Dr. Chase caught wind of Harlow’s recent struggles and sent me an email “With Harlow not feeling well or eating well for this long, I’d really prefer to get her in for weight check, exam, lab work, etc. I have openings on Monday at 10:30, 11, and 2. Can you please let us know if you can make one of these appointments?”
Yes we can. And thee days later, we did. I was truly beside myself at this point. Knowing your dog is feeling so yucky that she’s retreating for long periods of time to the garden to burrow herself behind a trellis is unnerving. I could start to see she was getting skinny. It’s just extremely upsetting to see the being you’re suppose to keep alive and happy not thrive.

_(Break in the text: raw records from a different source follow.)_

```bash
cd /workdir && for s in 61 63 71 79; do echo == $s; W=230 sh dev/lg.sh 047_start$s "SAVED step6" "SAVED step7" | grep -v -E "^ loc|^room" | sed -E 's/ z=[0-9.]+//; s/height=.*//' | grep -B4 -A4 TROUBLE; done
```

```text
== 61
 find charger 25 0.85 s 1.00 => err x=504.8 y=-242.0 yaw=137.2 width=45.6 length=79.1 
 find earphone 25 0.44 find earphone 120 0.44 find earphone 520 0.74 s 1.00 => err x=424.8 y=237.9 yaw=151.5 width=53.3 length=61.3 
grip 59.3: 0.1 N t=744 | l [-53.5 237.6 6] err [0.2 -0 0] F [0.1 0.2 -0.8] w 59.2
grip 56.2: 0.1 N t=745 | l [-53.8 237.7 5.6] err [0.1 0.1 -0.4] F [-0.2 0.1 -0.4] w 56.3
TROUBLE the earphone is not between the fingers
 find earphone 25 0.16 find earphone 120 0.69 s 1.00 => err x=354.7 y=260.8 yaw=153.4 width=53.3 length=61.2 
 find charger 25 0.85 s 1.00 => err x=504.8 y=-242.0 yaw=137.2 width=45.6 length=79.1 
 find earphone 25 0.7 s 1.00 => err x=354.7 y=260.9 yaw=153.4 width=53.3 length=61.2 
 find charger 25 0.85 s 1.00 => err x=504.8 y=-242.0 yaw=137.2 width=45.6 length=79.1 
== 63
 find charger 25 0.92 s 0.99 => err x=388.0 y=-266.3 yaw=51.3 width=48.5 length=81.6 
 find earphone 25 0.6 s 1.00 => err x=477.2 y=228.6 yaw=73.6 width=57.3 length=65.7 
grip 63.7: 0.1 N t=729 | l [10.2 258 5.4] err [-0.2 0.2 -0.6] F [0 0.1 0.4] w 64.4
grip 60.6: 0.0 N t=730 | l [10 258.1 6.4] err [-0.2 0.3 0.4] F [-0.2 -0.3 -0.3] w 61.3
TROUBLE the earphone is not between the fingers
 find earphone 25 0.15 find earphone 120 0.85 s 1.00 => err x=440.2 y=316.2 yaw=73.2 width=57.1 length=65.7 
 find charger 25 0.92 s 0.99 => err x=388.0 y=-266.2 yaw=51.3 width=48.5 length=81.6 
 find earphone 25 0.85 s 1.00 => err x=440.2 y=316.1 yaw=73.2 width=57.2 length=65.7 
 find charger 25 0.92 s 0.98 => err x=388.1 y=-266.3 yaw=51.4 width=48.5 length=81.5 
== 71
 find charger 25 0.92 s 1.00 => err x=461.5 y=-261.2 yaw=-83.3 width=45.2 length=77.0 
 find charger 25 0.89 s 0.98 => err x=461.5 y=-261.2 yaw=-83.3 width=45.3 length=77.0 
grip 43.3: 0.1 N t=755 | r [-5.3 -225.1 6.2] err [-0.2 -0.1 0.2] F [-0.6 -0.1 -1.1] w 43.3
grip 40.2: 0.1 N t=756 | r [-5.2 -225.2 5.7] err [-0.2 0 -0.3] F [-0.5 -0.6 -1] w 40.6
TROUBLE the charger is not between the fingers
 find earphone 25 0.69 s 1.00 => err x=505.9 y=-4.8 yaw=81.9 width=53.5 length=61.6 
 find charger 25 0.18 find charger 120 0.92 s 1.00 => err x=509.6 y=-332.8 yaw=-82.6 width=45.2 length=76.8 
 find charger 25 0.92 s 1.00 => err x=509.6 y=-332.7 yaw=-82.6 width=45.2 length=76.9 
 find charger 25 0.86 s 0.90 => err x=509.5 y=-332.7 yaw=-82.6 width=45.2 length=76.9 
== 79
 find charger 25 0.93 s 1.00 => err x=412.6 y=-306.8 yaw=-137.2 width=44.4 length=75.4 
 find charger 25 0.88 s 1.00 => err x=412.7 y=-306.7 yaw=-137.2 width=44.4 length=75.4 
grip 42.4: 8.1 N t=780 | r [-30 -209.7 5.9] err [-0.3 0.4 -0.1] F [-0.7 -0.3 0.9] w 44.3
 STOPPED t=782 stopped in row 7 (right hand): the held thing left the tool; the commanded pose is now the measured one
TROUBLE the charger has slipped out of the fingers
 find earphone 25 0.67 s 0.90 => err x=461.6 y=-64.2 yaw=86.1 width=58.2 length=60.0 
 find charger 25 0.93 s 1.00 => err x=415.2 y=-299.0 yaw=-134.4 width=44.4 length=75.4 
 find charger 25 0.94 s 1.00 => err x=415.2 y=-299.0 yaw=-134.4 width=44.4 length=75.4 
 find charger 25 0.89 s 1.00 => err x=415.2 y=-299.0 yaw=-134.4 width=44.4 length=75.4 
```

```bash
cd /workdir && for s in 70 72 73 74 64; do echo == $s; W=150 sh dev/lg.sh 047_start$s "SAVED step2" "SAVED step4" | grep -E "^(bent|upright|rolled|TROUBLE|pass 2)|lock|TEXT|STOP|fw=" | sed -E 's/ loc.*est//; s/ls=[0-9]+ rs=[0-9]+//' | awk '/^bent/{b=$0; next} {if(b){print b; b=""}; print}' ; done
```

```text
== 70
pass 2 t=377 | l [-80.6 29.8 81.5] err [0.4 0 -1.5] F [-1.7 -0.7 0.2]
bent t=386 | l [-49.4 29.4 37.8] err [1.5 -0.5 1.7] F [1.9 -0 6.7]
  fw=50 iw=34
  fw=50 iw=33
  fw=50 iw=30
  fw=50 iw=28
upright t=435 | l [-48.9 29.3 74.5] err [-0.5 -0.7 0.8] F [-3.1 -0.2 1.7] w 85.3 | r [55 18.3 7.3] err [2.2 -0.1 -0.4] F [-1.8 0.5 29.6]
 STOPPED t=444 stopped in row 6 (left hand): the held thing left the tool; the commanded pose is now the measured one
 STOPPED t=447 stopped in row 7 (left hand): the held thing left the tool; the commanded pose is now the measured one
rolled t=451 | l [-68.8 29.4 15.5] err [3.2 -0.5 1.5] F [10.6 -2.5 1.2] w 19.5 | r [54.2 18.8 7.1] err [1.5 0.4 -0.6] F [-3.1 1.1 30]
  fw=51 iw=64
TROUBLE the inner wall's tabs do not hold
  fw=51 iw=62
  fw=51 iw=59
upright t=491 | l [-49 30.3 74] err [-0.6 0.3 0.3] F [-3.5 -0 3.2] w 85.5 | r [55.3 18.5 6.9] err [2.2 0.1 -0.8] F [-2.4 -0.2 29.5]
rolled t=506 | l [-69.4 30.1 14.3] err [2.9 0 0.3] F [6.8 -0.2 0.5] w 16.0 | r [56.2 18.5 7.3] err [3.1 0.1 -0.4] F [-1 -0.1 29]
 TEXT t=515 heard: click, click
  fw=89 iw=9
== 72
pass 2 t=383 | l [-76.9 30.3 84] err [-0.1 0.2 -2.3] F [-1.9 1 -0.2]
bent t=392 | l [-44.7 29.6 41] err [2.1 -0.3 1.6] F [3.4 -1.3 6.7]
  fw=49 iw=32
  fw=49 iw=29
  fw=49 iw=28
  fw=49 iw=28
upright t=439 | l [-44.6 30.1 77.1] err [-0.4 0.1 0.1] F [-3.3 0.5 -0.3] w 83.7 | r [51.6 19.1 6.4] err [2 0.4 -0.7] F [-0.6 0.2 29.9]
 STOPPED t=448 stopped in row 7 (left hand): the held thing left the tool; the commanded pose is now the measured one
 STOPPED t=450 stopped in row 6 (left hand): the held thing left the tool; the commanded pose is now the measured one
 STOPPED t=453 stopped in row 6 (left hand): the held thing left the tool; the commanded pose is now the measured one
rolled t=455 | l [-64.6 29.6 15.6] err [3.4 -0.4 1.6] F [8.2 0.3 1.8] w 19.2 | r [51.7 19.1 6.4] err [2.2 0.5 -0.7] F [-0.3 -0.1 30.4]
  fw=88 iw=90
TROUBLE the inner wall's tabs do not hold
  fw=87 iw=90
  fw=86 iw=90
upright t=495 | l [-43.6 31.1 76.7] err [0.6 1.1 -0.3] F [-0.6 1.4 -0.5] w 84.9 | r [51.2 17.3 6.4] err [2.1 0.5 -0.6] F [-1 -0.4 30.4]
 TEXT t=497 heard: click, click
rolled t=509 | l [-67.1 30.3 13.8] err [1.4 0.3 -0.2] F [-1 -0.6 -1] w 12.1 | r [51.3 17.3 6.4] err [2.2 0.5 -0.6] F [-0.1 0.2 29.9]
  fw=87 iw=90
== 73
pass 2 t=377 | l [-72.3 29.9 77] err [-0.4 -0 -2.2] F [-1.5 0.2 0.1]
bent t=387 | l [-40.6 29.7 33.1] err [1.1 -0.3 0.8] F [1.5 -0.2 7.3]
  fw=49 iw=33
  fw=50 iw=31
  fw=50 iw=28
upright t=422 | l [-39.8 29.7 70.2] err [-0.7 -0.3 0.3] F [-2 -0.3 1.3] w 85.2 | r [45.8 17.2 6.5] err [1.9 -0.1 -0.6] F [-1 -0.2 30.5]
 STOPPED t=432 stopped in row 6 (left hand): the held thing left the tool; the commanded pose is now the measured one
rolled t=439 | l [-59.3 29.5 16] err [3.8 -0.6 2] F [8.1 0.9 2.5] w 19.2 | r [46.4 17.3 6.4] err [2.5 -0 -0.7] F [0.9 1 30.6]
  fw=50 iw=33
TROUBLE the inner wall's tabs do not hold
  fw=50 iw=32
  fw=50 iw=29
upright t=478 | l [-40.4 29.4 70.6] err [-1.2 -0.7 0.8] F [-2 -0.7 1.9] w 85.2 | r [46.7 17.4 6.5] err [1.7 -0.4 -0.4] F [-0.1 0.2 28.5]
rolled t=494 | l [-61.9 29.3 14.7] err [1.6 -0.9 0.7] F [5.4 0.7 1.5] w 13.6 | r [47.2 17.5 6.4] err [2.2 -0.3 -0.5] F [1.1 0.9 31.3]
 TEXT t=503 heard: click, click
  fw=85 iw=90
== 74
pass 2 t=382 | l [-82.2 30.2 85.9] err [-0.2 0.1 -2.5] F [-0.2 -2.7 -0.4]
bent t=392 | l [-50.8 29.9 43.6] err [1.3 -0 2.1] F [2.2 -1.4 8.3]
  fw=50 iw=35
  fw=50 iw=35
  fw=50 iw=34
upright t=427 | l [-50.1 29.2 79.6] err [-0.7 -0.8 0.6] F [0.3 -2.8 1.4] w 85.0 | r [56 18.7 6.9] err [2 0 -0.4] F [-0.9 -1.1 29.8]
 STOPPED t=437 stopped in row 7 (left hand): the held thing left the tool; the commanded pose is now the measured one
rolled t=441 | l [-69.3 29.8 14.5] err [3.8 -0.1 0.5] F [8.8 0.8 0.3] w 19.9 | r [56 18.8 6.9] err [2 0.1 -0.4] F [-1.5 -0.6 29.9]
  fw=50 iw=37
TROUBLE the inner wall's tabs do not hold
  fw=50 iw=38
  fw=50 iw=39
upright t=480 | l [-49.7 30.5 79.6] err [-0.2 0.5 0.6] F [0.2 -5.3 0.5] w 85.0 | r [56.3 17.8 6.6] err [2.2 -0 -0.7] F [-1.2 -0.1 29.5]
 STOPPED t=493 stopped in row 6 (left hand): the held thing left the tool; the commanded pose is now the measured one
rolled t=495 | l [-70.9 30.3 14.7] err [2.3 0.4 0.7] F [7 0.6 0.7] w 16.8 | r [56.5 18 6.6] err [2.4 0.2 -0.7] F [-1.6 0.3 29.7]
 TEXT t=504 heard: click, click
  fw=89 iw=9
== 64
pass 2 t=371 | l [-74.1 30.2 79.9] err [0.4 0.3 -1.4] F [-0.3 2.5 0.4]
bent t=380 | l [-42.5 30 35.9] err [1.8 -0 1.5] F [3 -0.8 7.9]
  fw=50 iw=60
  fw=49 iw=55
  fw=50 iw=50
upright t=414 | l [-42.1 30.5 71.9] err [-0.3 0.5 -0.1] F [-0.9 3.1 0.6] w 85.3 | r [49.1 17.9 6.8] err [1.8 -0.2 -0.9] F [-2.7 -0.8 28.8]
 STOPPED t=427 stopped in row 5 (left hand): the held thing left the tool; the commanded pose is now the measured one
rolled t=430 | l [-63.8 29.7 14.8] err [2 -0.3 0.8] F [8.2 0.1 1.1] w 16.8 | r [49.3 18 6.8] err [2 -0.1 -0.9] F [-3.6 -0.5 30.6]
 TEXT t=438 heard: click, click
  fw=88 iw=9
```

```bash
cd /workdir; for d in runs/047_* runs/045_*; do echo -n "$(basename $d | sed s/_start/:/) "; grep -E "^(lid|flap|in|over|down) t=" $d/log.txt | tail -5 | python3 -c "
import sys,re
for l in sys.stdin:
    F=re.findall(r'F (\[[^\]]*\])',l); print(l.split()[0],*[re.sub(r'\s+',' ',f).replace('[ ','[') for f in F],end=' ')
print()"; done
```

When we arrived at the vet and the tech got me into the exam room, I burst into tears, trying to collect myself enough to articulate what’s been going on. Then she left I cried some more, collected myself, and started up again when Dr. Chase came in. “It’s OK,” she said, patting me on my shoulder, “We’ll figure out what’s going on”
And boy did she ever. That angel sat on the floor for at least a half hour, asking a variety of question, finding the results from her latest blood work at the oncologist, as well as the ultrasound results.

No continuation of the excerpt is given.